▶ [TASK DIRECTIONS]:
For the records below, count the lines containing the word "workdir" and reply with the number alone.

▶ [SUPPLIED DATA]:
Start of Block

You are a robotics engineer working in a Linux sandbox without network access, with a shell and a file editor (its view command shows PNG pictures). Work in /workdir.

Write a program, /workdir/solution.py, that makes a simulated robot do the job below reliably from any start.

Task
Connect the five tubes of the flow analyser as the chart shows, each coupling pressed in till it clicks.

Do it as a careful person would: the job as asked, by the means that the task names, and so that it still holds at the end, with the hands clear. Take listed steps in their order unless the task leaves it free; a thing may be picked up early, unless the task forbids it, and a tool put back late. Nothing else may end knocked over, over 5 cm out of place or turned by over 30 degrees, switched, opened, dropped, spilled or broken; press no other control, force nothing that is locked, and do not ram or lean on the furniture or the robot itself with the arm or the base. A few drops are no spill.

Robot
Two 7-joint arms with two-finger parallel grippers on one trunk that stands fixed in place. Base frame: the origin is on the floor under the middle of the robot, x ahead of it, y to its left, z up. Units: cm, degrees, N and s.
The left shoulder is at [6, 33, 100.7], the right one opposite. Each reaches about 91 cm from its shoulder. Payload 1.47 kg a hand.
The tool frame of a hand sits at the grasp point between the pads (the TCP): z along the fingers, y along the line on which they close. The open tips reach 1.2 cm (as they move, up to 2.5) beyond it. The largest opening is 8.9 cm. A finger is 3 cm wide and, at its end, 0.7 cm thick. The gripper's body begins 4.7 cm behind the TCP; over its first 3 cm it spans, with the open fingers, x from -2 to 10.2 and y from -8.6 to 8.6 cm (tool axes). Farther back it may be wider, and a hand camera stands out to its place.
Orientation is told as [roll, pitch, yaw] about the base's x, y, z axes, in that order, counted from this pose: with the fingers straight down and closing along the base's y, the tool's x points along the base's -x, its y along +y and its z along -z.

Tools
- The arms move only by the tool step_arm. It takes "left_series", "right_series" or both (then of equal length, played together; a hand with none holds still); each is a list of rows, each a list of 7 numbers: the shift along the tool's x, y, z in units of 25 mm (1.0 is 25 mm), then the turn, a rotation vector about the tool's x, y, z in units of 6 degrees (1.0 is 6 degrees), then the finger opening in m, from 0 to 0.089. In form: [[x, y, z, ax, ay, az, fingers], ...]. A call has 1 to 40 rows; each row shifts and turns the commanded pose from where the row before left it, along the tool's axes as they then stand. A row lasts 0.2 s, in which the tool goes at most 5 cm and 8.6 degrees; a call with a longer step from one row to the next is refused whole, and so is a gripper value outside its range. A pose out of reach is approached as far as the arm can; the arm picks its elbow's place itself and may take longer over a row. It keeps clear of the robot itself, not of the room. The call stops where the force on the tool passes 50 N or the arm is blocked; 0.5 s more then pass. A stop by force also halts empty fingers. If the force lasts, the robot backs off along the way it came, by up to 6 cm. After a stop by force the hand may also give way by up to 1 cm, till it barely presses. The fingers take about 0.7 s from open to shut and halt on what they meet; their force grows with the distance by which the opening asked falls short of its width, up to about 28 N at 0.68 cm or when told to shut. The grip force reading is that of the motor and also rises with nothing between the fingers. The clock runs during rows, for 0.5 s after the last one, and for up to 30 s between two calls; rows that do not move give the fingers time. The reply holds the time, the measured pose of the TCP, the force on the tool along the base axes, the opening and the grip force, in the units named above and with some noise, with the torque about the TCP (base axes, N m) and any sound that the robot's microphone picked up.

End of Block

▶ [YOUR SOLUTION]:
2